Spring 2012 Course Syllabus - Mathematics 3044.001
Course: Mathematics 3044.001.
Course Title: Numerical Analysis II.
Time: TR 12:30-1:50.
Place: BARTNB 205.
Instructor: Seibold, Benjamin.
Instructor Office: 518 Wachman Hall.
Instructor Email: seibold@temple.edu
Instructor Phone: (215) 204 - 1656.
Course Web Page: http://www.math.temple.edu/~seibold/teaching/2012_3044/
Office Hours: T 11:15-12:15 or R 2:00-3:00.
Prerequisites: Math 3043 (0253) with a grade of C- or higher.
Textbook: Brian Bradie, A Friendly Introduction to Numerical Analysis, Pearson Prentice Hall, 2006.
Course Goals: Provide a sound working base in numerical methods, increase ability to apply proper mathematical tools to specific situations, introduce computing technology using MATLAB and apply it to problem solving, increase ability to work independently and formulate problem solving approaches, provide a set of experiences that can be utilized in other courses and beyond the classroom.
Topics Covered: Adaptive quadrature, initial value problems of ordinary differential equations, Runge-Kutta methods, multistep methods, stiff problems, two-point boundary value problems, partial differential equations: Poisson equation, diffusion equation, advection equation.
Course Grading: Homework 30%, Course project 30%, exams 40%; one midterm exam and one final exam. A(100-92), A-(91-90), B+(89-88), B(87-82), B-(81-80), C+(79-78), C(77-72), C-(71-70), D+(69-68), D(67-62), D-(61-60), F(below 60).
Exam Dates: Final exam: 05/03/2012; Midterm: TBD.
Attendance Policy: Attendance is required.
Any student who has a need for accommodation based on the impact of a disability should contact me privately to discuss the specific situation as soon as possible. Contact Disability Resources and Services at (215) 204-1280, 100 Ritter Annex, to coordinate reasonable accommodations for students with documented disabilities.
Freedom to teach and freedom to learn are inseparable facets of academic freedom. The University has adopted a policy on Student and Faculty Academic Rights and Responsibilities (Policy # 03.70.02) which can be accessed here.
Students will be charged for a course unless a withdrawal form is processed by a registration office of the University by the Drop/Add deadline date given below.

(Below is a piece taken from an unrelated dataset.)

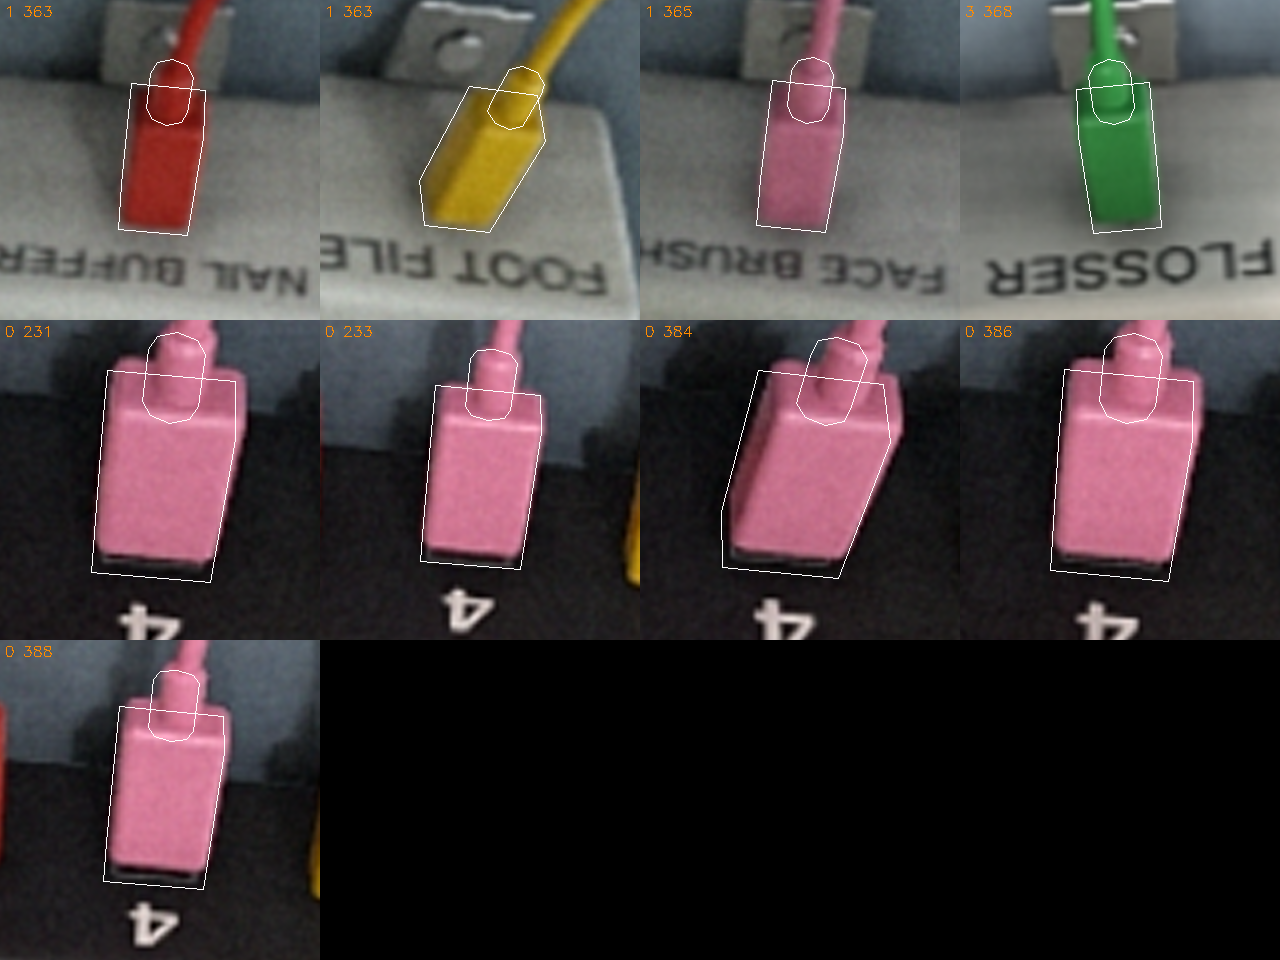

For this semester, the crucial dates are as follows:
- The first day of classes is Tuesday, January 17.
- The last day to drop/add (tuition refund available) is Monday, January 30.
- Spring recess is the week of Sunday, March 4.
- The last day to withdraw (no refund) is Monday, March 20.
- The last day of classes is Monday, April 30.
During the first two weeks of the fall or spring semester or summer sessions, students may withdraw from a course with no record of the class appearing on the transcript. In weeks three through nine of the fall or spring semester, or during weeks three and four of summer sessions, the student may withdraw with the advisor's permission. The course will be recorded on the transcript with the instructor's notation of "W," indicating that the student withdrew. After week nine of the fall or spring semester, or week four of summer sessions, students may not withdraw from courses. No student may withdraw from more than five courses during the duration of his/her studies to earn a bachelor's degree. A student may not withdraw from the same course more than once. Students who miss the final exam and do not make alternative arrangements before the grades are turned in will be graded F.
The grade I (an "incomplete") is reserved for extreme circumstances. It is necessary to have completed almost all of the course with a passing average and to file an incomplete contract specifying what is left for you to do. To be eligible for an I grade you need a good reason and you should have missed not more than 25% of the first nine weeks of classes. If approved by the Mathematics Department chair and the CST Dean's office, the incomplete contract must include a default grade that will be used in case the I grade is not resolved within 12 months.